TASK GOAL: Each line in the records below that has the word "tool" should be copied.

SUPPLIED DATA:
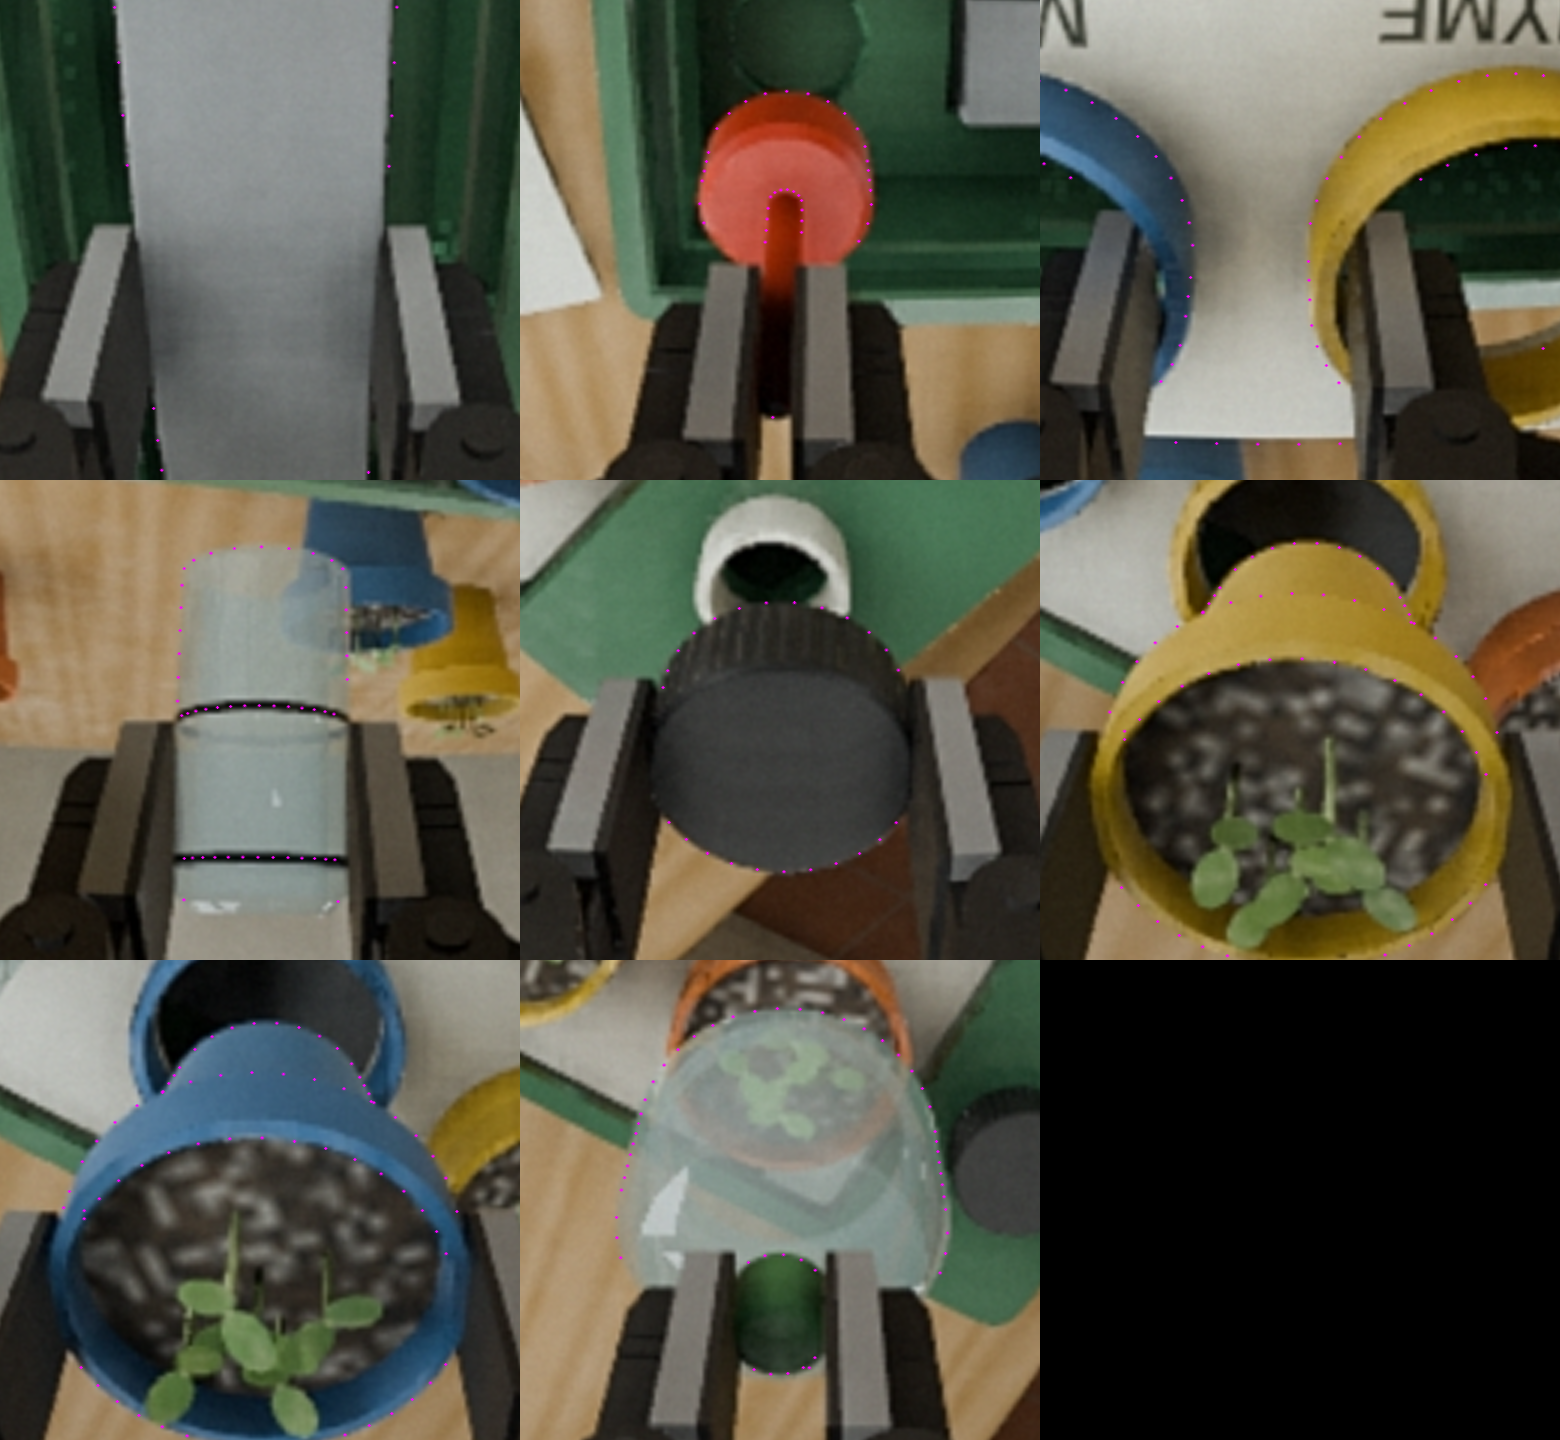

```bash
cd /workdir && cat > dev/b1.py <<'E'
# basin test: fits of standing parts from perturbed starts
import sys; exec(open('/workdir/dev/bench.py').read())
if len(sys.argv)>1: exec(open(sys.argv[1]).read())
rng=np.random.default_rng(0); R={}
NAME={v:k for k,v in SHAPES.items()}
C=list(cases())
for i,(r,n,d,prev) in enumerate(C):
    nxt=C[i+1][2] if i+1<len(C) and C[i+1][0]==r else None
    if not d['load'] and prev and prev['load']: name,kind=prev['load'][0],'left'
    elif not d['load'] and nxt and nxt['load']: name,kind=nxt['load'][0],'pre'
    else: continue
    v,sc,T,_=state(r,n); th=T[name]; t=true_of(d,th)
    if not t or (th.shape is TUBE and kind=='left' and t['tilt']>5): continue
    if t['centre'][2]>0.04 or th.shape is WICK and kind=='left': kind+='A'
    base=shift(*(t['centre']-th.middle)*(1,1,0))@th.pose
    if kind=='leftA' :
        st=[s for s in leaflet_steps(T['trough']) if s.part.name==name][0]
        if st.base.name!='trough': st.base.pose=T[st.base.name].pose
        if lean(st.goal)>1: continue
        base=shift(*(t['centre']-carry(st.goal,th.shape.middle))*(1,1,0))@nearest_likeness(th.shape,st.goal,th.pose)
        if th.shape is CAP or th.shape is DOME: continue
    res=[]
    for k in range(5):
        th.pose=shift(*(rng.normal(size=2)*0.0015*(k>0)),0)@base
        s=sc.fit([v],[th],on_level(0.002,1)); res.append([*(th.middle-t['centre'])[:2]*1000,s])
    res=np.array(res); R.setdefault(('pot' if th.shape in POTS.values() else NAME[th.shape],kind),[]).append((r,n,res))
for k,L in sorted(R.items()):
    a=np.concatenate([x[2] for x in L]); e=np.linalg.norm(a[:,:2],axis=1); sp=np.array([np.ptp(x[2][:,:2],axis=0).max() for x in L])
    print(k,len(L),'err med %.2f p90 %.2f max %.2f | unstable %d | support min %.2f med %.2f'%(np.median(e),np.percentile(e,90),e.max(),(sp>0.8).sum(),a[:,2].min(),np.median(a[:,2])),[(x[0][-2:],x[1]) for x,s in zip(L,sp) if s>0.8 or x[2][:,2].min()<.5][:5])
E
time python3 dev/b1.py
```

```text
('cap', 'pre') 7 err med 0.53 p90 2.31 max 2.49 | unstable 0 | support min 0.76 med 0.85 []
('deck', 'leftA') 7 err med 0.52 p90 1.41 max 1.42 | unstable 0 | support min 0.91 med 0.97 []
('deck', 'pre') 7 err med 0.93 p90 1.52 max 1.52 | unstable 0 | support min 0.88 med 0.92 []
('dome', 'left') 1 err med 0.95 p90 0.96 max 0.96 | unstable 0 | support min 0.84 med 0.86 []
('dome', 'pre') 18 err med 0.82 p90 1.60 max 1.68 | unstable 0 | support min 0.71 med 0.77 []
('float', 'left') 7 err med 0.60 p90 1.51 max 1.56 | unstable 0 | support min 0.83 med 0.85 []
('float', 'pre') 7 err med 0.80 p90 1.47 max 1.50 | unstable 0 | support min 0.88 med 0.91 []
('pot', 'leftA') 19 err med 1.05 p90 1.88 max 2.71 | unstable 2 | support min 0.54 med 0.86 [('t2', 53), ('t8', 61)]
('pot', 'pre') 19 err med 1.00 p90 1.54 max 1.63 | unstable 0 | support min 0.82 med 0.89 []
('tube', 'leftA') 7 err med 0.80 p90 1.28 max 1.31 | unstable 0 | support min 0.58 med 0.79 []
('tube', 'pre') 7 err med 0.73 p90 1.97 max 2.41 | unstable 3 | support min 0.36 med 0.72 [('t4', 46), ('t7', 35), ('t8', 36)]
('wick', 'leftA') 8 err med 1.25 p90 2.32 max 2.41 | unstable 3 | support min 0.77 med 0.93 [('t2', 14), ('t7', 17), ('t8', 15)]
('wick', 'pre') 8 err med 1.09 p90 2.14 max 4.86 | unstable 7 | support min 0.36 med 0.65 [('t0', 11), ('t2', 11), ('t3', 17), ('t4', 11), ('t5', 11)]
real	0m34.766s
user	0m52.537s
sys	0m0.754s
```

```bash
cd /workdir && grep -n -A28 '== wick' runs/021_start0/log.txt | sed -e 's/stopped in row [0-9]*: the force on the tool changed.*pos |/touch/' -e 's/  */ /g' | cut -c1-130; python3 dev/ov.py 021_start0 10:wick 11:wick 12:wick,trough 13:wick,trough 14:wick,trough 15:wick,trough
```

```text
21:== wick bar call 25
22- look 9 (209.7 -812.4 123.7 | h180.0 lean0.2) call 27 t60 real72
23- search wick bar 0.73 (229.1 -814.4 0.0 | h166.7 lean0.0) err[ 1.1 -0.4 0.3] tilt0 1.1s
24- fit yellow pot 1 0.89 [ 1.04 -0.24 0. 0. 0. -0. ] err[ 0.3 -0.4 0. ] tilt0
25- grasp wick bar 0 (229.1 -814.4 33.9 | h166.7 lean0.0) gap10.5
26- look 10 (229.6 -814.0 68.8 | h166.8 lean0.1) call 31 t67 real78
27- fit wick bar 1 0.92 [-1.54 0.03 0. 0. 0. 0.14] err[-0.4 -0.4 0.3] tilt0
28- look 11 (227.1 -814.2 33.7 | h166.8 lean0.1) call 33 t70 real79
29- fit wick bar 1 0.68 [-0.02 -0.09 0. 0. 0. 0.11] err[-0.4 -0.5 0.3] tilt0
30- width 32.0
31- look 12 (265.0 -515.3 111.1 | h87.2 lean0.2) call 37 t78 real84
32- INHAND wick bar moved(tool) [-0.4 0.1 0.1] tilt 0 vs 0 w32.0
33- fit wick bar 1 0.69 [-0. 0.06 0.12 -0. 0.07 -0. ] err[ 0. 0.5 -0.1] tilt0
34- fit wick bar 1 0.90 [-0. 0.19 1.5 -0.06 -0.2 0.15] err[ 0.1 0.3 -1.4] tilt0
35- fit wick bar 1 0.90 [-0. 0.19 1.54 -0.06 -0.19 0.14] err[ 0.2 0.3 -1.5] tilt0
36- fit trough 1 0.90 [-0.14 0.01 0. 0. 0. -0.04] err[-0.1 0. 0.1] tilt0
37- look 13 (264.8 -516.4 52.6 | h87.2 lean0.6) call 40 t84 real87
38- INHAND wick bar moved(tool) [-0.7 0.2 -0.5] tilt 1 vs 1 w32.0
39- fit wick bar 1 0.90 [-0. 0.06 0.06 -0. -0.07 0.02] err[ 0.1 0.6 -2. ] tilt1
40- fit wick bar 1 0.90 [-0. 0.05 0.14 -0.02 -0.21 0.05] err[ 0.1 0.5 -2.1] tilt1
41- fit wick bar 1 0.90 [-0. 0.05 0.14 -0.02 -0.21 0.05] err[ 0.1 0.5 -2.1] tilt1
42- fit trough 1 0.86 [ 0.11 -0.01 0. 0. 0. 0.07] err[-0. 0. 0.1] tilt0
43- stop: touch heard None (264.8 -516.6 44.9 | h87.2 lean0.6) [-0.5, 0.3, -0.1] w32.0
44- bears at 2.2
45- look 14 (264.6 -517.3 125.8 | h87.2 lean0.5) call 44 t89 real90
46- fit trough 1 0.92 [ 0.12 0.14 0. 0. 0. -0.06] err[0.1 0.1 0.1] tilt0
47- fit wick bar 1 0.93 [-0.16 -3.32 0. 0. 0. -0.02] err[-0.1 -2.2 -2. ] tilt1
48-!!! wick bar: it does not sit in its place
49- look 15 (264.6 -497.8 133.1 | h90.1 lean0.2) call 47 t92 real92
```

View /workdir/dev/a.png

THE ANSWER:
cd /workdir && grep -n -A28 '== wick' runs/021_start0/log.txt | sed -e 's/stopped in row [0-9]*: the force on the tool changed.*pos |/touch/' -e 's/  */ /g' | cut -c1-130; python3 dev/ov.py 021_start0 10:wick 11:wick 12:wick,trough 13:wick,trough 14:wick,trough 15:wick,trough
32- INHAND wick bar moved(tool) [-0.4 0.1 0.1] tilt 0 vs 0 w32.0
38- INHAND wick bar moved(tool) [-0.7 0.2 -0.5] tilt 1 vs 1 w32.0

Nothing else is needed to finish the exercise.